Etienne-Théodore Cuenot
1802-1861
Etienne-Théodore naquit au Bélieu (Morteau, Doubs) le 8 février 1802, aîné des onze enfants d’une famille de paysans très pauvres. Quand il voulut aller au séminaire, sa mère n’avait rien d’autre que sa robe de mariée, qu’elle tailla pour lui confectionner un habit correct.
Le garçon en eut toujours une vive reconnaissance. Quand il sera ordonné prêtre, il offrira à son tour une belle robe à sa mère.
Il passa par les Petits séminaires de Ouvans, Cerneux-Monnot, Ornans, puis les Grands séminaires de Luxeuil et Besançon.
Voici une anecdote assez significative du personnage et de l’état d’esprit des ecclésiastiques de l’époque. Etienne-Théodore était assez passionné d’horlogerie, comme cela est traditionnel en Franche-Comté. Ayant besoin de certaines pièces introuvables dans son village, il voulut aller en Suisse les y trouver : du Bélieu à la frontière suisse, il n’y a qu’un pas. Mais en Suisse, la soutane n’était pas admise, et Etienne-Théodore jugea opportun de mettre un habit laïque pour s’y rendre. Nous n’aurions rien à y redire, mais à l’époque cela fut jugé «inadmissible», et les Supérieurs émirent alors des «réserves» sur la vocation authentique de leur séminariste.
Etienne-Théodore rejoignit alors le séminaire d’Aix-en-Provence, géré par les Religieux de la Retraite Chrétienne (une fondation comtoise), où il fut ordonné prêtre en 1825. Puis il demanda à être admis aux Missions Etrangères de Paris (MEP) en 1827.
De là, il fut envoyé au Tonkin en 1828, où il exerça un apostolat intense, malheureusement entravé par la maladie, jusqu’en 1833.
Ayant repris ses activités, il fut contraint par la persécution de se réfugier au Siam, où il administra la communauté de Chantaboun pendant un an.
En 1834, il se retira à Singapour : c’est là que Mgr Tabert le sacra évêque coadjuteur en 1835, et il repassa clandestinement en Cochinchine.
Nommé Vicaire apostolique pour la Cochinchine et le Cambodge, en vingt-six ans d’épiscopat, il rouvrit deux séminaires, ordonna plus de cinquante prêtres vietnamiens. Il put aussi traduire en vietnamien l’Imitation de Jésus-Christ et quelques parties de la Bible.
Il eut la joie de recevoir en 1839 un Bref pontifical qui louait la conduite des Chrétiens de Cochinchine. La même année, il recevait l’autorisation de se choisir son propre coadjuteur.
C’était une mesure prudente. Mgr Tabert mourut en effet en 1840, et Mgr Cuenot lui succédait comme Vicaire apostolique.

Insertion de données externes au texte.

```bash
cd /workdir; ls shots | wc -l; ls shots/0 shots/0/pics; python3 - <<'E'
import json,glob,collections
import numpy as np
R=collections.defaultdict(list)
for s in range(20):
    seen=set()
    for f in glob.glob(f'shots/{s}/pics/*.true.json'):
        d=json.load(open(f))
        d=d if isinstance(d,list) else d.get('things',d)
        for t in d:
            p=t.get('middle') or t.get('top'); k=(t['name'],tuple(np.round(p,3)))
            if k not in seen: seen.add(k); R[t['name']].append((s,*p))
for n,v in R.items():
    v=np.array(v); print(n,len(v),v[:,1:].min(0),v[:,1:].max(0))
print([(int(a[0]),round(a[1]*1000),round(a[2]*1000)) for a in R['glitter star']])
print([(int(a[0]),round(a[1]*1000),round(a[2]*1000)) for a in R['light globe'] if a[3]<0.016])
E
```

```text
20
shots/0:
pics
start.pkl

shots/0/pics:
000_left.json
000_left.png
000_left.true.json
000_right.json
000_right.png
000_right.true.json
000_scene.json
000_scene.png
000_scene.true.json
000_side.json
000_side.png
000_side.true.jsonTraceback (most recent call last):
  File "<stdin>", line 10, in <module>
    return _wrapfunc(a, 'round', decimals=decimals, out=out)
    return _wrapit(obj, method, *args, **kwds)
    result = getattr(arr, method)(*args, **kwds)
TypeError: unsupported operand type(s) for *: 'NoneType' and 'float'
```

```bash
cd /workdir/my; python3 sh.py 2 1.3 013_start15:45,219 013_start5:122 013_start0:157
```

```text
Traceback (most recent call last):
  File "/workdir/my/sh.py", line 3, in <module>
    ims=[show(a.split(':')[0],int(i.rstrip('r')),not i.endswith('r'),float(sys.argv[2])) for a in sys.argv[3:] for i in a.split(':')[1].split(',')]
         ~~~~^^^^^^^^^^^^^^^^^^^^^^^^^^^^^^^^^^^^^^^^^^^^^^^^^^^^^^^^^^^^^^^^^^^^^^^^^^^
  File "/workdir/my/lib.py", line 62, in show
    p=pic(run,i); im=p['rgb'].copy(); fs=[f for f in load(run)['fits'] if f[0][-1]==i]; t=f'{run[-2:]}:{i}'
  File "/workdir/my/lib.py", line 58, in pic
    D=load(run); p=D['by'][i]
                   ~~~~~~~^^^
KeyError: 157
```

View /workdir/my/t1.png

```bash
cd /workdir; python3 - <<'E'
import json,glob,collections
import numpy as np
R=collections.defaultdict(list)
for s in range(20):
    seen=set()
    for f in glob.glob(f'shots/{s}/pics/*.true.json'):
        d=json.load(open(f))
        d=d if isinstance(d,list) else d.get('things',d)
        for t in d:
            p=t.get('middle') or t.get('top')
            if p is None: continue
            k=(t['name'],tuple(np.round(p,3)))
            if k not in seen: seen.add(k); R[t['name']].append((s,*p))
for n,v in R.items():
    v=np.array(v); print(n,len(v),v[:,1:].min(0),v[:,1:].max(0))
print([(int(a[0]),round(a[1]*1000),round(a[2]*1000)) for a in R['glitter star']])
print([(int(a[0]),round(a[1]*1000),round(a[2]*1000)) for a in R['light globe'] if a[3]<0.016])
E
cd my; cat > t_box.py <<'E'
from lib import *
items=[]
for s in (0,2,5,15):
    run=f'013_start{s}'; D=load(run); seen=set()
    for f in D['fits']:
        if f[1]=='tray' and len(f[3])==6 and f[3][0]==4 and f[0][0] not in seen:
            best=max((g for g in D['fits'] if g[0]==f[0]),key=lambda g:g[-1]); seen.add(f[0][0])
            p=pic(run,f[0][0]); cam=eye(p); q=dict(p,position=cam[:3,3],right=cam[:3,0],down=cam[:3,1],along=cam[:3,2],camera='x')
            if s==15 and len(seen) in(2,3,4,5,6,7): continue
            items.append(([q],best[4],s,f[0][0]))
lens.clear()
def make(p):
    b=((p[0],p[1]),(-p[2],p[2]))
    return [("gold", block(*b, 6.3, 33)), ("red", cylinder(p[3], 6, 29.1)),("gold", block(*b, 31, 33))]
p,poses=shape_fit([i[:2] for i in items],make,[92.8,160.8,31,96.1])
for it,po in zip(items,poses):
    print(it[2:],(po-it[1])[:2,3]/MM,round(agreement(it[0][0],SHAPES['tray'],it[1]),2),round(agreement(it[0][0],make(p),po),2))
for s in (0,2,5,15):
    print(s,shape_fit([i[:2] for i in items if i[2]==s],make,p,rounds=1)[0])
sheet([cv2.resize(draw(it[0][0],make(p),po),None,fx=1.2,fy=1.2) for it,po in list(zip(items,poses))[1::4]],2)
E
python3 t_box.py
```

Il convoqua un synode à Go-thi en 1841, et consacra Mgr Lefebvre comme coadjuteur.
Quoique réduit à un quasi immobilisme, il écrivait beaucoup pour stimuler le courage de ses prêtres et de ses fidèles. Il fit commencer l’évangélisation des territoires de l’ouest et rédigea scrupuleusement les actes des confesseurs et martyrs de Cochinchine.
En 1844, il demanda à séparer son immense territoire en deux régions, se réservant seulement la Cochinchine orientale.
En 1846, il ordonna Mgr Pellerin comme coadjuteur.
En 1854, c’est le dévouement des fidèles qui lui évita l’arrestation. On lui conseillait de s’éloigner, mais il ne voulait pas abandonner son troupeau. Une anémie cérébrale commença.
La persécution s’accentua. En 1861, il se réfugia à son tour chez une chrétienne de Go-boi. Il resta sans manger pendant un jour et demi dans une cachette très étroite, et se livra spontanément, le 28 octobre.
Il fut relégué à Bin Ɖịnh dans l’écurie des éléphants de guerre, enfermé dans une cage étroite, véritable instrument de supplice auquel il succomba le 14 novembre 1861. Le lendemain arrivait l’ordre de le décapiter.
Un édit ordonna ensuite de faire disparaître les corps des Occidentaux. On exhuma le corps du saint évêque martyr, qui n’avait pas été atteint par la corruption, malgré le temps passé en pleine terre, sans cercueil. Le corps fut jeté au fleuve et n’a jamais pu être retrouvé.
Mgr Etienne-Théodore Cuenot fut béatifié en 1909 et canonisé avec les Martyrs du Vietnam, en 1988.